Frigates classes: Shivalik, Talkwar and older such as Godavaru and Nilgiri, the latter already decommissioned
The indian navy operates several classes of frigates such as three Shivalik (Project 17 class) and six Talwar class frigates. Seven additional Shivalik-class frigates (Project 17A class frigates) are on order.
The Godavari class frigates will systematically be replaced one by one as the new classes of frigates are brought into service over the next decade. Finally, the last remaining Nilgiri class frigate was decommissioned on 27 June 2013.

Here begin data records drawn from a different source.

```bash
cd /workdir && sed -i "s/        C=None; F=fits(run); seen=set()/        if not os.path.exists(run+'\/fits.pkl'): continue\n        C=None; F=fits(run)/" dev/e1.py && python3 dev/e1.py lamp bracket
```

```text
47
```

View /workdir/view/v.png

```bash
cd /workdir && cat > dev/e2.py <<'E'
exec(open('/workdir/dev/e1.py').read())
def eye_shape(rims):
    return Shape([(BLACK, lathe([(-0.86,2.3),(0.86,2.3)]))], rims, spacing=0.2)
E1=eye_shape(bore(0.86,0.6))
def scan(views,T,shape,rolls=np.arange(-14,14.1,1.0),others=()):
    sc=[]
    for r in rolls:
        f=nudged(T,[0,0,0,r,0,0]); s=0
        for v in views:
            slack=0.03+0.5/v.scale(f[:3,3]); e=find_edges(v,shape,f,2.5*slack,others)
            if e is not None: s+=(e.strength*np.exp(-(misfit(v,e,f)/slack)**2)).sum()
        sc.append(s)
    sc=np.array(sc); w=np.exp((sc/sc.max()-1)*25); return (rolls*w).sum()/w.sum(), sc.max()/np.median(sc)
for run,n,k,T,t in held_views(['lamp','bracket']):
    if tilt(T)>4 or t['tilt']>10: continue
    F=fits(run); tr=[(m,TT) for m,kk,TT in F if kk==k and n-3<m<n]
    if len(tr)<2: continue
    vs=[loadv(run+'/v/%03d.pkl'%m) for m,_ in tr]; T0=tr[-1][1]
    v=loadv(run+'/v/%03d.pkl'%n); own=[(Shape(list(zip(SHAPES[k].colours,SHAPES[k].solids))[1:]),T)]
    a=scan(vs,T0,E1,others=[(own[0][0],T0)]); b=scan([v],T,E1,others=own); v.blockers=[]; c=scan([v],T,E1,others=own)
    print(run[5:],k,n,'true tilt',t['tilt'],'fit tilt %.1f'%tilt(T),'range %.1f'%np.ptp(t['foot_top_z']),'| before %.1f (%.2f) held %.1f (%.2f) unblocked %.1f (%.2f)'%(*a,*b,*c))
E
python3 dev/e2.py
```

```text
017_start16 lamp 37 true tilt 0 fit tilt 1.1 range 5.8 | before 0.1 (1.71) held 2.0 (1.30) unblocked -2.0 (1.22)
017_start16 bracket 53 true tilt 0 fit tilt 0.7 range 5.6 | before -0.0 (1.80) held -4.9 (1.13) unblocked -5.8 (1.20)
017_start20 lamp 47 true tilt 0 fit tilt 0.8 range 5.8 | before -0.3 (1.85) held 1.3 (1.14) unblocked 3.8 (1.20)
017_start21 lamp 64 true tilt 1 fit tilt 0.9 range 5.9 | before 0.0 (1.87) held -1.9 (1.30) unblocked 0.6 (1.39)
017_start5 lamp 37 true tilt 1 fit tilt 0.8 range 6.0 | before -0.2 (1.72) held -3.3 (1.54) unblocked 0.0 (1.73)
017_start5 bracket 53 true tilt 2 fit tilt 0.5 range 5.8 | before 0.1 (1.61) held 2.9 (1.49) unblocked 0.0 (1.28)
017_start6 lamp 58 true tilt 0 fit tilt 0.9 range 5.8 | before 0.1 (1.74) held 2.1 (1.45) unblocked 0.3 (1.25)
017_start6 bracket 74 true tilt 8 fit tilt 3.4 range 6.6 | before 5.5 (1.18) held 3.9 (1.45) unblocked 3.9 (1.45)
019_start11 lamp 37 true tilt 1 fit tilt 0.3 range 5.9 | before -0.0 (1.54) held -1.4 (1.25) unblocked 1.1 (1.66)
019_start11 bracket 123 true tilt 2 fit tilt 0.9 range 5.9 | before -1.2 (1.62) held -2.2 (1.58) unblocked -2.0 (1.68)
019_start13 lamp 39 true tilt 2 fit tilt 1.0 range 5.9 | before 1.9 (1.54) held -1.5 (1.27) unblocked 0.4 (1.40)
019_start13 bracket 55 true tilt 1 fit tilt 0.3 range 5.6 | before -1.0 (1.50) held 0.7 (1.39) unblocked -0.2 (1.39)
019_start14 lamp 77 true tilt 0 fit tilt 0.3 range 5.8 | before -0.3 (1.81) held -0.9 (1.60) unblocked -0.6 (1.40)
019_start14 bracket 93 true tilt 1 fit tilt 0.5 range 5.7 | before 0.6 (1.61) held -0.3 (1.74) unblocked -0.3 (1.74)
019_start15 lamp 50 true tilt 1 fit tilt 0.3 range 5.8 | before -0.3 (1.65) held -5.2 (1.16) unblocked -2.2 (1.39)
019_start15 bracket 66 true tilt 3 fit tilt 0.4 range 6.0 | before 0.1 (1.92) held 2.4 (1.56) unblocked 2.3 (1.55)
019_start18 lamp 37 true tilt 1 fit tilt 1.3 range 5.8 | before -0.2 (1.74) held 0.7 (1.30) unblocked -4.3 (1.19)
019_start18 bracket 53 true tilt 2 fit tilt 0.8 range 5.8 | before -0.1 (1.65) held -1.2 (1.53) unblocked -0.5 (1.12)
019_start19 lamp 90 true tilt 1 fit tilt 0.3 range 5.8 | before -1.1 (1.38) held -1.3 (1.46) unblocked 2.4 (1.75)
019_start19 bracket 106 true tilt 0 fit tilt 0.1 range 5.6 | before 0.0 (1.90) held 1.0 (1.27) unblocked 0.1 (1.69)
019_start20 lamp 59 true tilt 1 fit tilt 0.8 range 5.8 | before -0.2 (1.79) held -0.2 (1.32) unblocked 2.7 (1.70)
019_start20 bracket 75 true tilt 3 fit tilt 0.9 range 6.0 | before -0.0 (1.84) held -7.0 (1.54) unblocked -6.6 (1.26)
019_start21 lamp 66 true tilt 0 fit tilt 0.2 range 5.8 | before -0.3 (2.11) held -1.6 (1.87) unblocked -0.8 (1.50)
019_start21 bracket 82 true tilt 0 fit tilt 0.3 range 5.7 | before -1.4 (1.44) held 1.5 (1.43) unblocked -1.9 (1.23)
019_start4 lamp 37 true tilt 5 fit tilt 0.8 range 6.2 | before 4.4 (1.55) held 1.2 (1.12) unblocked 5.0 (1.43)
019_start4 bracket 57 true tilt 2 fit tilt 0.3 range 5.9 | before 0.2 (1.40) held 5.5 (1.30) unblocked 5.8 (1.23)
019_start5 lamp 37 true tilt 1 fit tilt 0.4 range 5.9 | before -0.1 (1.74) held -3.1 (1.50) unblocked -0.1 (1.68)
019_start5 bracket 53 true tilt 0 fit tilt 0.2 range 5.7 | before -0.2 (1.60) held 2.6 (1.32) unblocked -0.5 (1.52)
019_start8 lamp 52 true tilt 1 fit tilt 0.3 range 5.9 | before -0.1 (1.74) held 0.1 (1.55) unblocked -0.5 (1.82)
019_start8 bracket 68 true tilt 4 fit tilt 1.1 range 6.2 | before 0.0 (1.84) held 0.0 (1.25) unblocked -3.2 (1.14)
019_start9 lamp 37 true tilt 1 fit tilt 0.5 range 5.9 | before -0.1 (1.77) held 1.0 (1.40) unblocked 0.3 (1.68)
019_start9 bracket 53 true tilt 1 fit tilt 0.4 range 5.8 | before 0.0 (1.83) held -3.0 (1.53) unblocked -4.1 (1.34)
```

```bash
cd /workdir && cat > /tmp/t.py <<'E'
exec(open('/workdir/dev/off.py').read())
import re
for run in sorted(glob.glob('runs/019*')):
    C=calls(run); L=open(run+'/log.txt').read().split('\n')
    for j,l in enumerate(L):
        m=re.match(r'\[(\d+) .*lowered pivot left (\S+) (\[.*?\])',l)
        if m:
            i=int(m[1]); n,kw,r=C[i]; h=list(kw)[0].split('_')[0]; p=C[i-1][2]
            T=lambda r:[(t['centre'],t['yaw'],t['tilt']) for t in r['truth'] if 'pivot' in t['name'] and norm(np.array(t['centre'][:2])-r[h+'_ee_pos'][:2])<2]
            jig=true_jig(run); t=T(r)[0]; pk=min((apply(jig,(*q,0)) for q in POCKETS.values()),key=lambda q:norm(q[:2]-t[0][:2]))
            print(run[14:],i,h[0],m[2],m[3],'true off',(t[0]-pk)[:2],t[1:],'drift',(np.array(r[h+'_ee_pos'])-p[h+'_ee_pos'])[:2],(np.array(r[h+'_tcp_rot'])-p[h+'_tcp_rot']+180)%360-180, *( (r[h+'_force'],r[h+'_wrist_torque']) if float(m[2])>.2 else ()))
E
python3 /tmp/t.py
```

Submarines: INS Chakra is the nuclear submarine of Indian navy combined with two types of conventional ones: Sindhughosh and Shishumar
The Indian Navy operates two types of conventional attack submarines; the Sindhughosh (Russian Kilo-class submarine design) and the Shishumar (German Type 209/1500 design) classes.
India also possess a single Akula-class submarine class nuclear-powered attack submarine named the INS Chakra. She is the result of a US$2 billion deal between India and Russia for the completion and lease of two Akula-class submarines to the Indian Navy. Three hundred Indian Navy personnel were trained in Russia for the operation of these submarines. Negotiations underway with Russia for the lease of the second Akula-class.At the end of the lease, it has been agreed that India will have the option to purchase the submarines outright.
Arihant, was launched on 26 July 2009 in Visakhapatnam (India) and is currently undergoing sea trials.The Navy plans to have six SSBN’s in service in the near future.She is both the first boat of the Arihant-class nuclear-powered ballistic missile submarines and the first nuclear-powered submarine to be built in India.